Due diligence is the comprehensive investigation and analysis that investors conduct before making a funding decision. In venture capital, this process involves evaluating every aspect of a startup — from its technology and team to its financials, market opportunity, legal standing, and competitive positioning. For AI startups, due diligence has become increasingly complex and specialized.
Why Due Diligence Matters
When a venture capital firm considers investing millions or billions of dollars in a startup, it needs to verify that the opportunity is real, the risks are manageable, and the potential returns justify the investment. Due diligence is the mechanism for this verification. Skipping or rushing due diligence has led to some of the most spectacular failures in venture capital history.

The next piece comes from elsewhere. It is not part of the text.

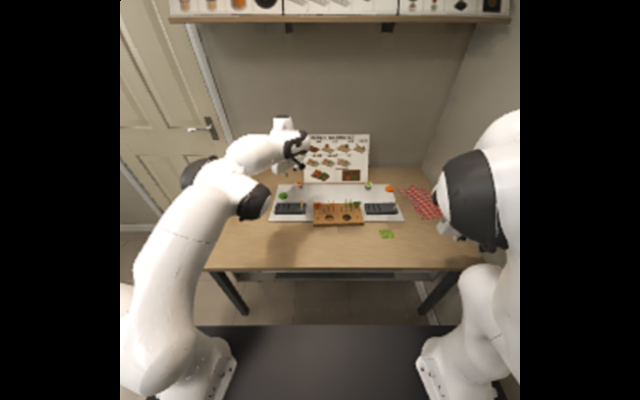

In the AI sector, due diligence carries additional importance because of the technical complexity involved. A VC evaluating an AI company must assess not just the business model but the quality of the underlying models, the defensibility of the data advantage, the sustainability of compute costs, and the regulatory landscape.
The Due Diligence Process
A typical due diligence process for an AI startup takes 4-8 weeks and covers several key areas:
1. Technical Due Diligence
This is where AI-focused investors spend the most time. They evaluate the quality of the company's AI models, the robustness of its data pipeline, the scalability of its infrastructure, and the depth of its technical team. For companies like OpenAI or Anthropic, technical due diligence involves examining benchmark performance, safety testing methodology, and compute efficiency. For application-layer AI companies like Glean or Cursor, the focus shifts to product differentiation and the ability to deliver real value to customers.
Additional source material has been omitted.